For those that do require a visa, it’s not always clear why they get rejected, said Christian, who is also the president of the African Scholars Initiative, which aims to attract more experts to Canada. He said he’s seen people from Africa wait up to a year for a decision.

He also argues that requirements that applicants prove that they’re economically independent and won’t stay in Canada after an event are overly broad and can be used to discriminate against experts who aren’t white or from the West.

He pointed to an artificial intelligence conference also hosted in Montreal back in 2018, in which many people slated to speak at a workshop on being Black in AI were denied visas. He questioned why accomplished experts, of all people, are being kept out.

“Experts with Google in Africa will not be hanging around in Canada after the event,” he said. “What is he going to be doing? Flipping burgers at McDonald’s?”

Christian said it’s important that Canada continue to host these conferences, as a service to the global community, but that discriminatory practices be dealt with.

“I am a scholar who works on issues affecting the Black population,” he said. “I don’t see any reason why I cannot host Black-focused events in Canada, except that if I’m inviting Black scholars from Africa, the IRCC may not let them in. It’s like living in a house where you can’t have your friends over because your landlord won’t open the gate for them.”

Gillespie, who tweeted the photo of the empty panel chairs, was one of hundreds of experts who did make it to Montreal this week. As a senior research fellow at Cardiff University, he studies the use of pre-exposure prophylaxis — basically medication that works to stop the spread of HIV — among those who get it through Wales’s National Health Service.

All week, he said, events had been missing participants, but the panel where nobody had made it was frustrating.

“It seemed to reflect a tragic sort of irony that the topic that they were planning to travel to talk about (structural stigma) seemed to prevent their access,” he said in an email.

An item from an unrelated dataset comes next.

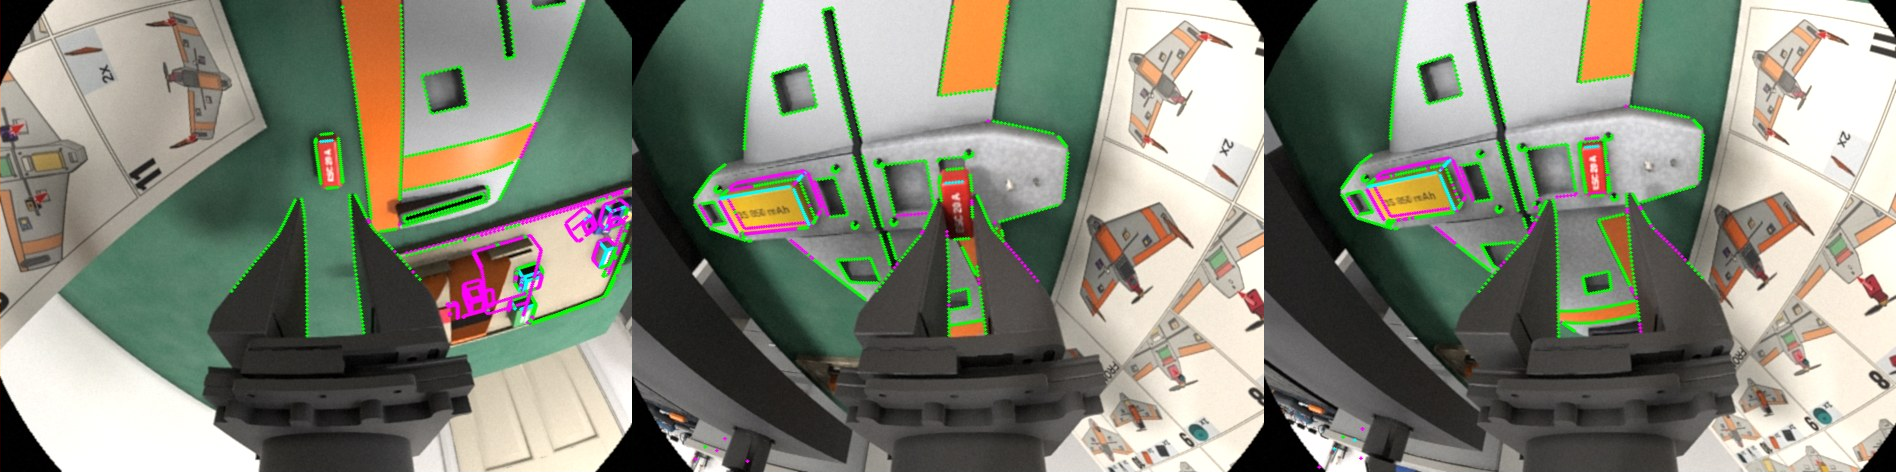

In a direct message, Dr. Madhu Pai, the Canada Research Chair in global health and epidemiology based at McGill University, said he was “sad and disappointed” as the event drew to a close.

He pointed to a recent piece he wrote in Forbes, about how “extraordinarily unequal” global health can be.

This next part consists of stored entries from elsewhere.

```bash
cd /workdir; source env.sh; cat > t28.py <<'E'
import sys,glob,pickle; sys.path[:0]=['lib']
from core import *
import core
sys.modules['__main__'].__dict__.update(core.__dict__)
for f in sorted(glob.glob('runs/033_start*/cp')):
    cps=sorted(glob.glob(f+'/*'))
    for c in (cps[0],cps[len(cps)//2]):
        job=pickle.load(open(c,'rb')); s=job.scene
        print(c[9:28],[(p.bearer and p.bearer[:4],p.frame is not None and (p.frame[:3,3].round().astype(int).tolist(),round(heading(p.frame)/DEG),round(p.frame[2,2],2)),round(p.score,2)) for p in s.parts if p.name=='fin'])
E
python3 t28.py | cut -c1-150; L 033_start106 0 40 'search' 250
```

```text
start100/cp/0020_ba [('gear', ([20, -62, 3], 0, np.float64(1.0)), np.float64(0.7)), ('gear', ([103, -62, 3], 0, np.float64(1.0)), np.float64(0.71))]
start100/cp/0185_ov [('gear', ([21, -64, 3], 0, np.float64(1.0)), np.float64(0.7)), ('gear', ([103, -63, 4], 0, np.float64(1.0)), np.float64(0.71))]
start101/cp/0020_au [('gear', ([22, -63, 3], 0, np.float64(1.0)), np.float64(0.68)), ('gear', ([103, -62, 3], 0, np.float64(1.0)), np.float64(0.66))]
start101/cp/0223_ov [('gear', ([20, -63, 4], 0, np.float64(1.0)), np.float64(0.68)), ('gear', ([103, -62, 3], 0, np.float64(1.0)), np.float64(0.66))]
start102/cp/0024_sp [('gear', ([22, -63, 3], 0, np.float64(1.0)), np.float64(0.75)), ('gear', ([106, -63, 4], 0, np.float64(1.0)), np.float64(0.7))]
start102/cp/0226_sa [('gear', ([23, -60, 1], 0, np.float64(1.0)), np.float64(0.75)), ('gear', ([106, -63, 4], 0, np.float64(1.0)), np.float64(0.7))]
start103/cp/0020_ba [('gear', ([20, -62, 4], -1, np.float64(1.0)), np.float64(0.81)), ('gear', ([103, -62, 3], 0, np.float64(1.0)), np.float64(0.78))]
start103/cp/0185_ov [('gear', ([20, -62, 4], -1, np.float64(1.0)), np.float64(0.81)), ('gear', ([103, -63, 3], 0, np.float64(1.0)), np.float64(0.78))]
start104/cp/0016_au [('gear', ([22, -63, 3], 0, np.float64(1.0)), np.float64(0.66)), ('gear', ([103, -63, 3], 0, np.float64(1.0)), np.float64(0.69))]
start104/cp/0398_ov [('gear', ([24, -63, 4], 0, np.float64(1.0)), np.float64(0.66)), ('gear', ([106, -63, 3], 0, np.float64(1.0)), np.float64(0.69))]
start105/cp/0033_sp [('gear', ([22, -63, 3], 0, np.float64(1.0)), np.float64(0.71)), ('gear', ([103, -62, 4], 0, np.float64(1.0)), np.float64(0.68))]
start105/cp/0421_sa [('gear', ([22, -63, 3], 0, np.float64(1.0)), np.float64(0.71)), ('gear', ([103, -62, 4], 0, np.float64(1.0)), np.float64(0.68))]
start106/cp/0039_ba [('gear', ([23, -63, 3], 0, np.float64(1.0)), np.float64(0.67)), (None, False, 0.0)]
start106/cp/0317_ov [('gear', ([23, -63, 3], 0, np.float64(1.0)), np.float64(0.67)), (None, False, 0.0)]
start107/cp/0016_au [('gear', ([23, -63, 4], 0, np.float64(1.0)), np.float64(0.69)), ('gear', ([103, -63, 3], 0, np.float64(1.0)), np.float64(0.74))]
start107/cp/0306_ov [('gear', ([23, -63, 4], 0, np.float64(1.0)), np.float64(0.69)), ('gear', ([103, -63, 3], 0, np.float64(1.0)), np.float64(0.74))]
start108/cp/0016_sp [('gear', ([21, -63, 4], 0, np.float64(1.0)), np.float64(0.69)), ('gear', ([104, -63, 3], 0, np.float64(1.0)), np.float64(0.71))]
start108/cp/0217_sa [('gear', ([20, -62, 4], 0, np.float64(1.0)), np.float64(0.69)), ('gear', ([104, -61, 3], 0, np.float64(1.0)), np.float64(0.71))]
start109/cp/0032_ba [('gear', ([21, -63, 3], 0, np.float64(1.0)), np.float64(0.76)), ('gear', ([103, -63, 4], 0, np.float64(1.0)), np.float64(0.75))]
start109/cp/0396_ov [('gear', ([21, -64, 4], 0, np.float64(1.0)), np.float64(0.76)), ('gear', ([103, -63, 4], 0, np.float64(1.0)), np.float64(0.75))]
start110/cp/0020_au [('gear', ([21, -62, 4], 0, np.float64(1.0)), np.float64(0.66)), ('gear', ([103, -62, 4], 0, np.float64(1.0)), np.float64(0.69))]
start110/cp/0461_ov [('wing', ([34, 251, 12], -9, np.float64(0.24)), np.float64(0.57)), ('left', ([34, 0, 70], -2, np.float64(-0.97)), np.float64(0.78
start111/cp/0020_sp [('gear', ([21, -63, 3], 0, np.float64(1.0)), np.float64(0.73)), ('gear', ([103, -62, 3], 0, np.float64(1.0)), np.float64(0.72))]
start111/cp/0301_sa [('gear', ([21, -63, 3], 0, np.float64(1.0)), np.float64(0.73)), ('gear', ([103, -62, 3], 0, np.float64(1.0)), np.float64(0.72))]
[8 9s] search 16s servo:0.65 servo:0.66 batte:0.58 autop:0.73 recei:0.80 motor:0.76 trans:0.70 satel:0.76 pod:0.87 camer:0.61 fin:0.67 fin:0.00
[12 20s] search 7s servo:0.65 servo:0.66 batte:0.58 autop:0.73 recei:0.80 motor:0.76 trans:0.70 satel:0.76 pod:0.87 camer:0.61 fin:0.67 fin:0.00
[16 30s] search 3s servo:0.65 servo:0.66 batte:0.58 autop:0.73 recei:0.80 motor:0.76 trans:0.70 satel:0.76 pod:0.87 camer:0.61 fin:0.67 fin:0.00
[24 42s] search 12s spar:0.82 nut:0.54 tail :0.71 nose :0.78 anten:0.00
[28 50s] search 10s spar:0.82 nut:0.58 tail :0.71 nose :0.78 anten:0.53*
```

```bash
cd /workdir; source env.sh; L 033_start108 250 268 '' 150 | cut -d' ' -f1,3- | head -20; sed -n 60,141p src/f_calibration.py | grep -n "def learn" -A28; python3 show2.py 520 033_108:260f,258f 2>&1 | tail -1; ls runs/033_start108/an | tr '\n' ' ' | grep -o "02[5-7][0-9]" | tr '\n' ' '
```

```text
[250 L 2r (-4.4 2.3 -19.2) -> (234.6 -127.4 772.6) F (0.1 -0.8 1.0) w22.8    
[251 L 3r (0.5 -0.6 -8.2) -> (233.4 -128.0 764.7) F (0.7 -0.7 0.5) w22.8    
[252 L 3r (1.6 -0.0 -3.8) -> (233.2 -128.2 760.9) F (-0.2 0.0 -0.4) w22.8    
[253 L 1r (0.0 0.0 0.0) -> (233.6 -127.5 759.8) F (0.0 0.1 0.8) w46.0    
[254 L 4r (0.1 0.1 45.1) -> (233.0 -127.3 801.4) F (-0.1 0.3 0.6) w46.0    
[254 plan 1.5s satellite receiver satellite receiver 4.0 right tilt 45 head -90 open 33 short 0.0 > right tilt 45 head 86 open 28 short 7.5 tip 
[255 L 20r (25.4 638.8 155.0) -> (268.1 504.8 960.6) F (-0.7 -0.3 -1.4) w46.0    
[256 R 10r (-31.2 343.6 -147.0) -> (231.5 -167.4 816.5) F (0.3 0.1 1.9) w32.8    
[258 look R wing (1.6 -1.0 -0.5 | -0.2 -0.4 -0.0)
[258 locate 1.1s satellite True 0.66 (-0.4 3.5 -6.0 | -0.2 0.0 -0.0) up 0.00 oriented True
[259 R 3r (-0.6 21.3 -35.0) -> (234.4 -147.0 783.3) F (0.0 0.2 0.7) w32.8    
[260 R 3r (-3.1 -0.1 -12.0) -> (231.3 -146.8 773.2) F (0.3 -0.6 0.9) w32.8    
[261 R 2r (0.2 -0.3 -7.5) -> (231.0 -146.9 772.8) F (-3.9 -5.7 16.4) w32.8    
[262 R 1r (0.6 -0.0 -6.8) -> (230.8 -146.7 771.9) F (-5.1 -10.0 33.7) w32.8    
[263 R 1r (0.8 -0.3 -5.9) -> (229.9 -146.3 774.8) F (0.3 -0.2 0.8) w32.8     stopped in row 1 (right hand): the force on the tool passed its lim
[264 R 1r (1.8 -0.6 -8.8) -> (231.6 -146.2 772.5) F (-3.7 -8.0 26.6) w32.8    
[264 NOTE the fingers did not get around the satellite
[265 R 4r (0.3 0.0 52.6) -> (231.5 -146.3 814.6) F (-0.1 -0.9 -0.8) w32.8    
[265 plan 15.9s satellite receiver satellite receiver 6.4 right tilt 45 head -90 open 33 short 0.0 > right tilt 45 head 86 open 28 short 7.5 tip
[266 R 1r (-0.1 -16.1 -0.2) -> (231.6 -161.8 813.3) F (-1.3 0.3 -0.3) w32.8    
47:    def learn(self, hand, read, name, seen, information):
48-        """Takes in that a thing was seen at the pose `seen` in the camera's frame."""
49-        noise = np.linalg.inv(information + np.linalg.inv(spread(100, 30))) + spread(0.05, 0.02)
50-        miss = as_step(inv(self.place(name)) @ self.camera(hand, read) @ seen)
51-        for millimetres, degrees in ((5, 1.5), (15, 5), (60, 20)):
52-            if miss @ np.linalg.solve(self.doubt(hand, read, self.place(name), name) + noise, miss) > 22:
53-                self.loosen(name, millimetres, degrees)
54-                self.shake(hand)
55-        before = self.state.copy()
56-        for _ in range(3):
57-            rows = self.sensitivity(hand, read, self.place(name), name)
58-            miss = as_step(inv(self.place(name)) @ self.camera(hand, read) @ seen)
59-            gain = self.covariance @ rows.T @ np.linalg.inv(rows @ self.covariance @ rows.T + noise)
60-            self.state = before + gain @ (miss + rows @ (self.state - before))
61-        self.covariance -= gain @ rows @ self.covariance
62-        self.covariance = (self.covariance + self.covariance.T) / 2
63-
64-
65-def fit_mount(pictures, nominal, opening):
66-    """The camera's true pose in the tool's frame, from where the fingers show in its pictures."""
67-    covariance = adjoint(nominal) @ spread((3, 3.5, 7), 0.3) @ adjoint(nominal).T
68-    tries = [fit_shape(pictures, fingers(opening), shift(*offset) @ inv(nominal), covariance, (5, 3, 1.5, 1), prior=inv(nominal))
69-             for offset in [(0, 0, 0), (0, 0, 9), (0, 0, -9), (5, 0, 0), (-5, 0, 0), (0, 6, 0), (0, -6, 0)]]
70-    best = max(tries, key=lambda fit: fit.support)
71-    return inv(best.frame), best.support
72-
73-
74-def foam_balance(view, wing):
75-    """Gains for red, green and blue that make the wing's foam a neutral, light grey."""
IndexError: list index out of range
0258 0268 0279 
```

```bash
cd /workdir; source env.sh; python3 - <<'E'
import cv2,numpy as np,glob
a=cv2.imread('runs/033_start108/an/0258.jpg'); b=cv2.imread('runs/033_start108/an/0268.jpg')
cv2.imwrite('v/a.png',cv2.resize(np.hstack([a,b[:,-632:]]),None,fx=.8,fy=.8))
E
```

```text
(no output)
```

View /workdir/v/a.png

Wealthy western countries not only benefit from more resources and access to medicines — such as the COVID-19 vaccines, as an example — but they dominate in research and academics, while the first-hand experience of those in the Global South is often discounted.

All of this came to a head here, he said, in which experts from parts of the world with some of the highest HIV case counts were left out of the conversation entirely.

“This is a cautionary tale for everyone in global health,” he said. “We must organize global health events only in places where people with lived experience are not only welcomed and valued, but also get a chance to lead the agenda.”

Correction — Aug. 5, 2022: Federal Health Minister Jean-Yves Duclos called the lack of attendance at AIDS 2022 in Montreal a “collective tragedy.” A previous version of this article said Duclos called it a “human tragedy.” The Star was supplied incorrect information.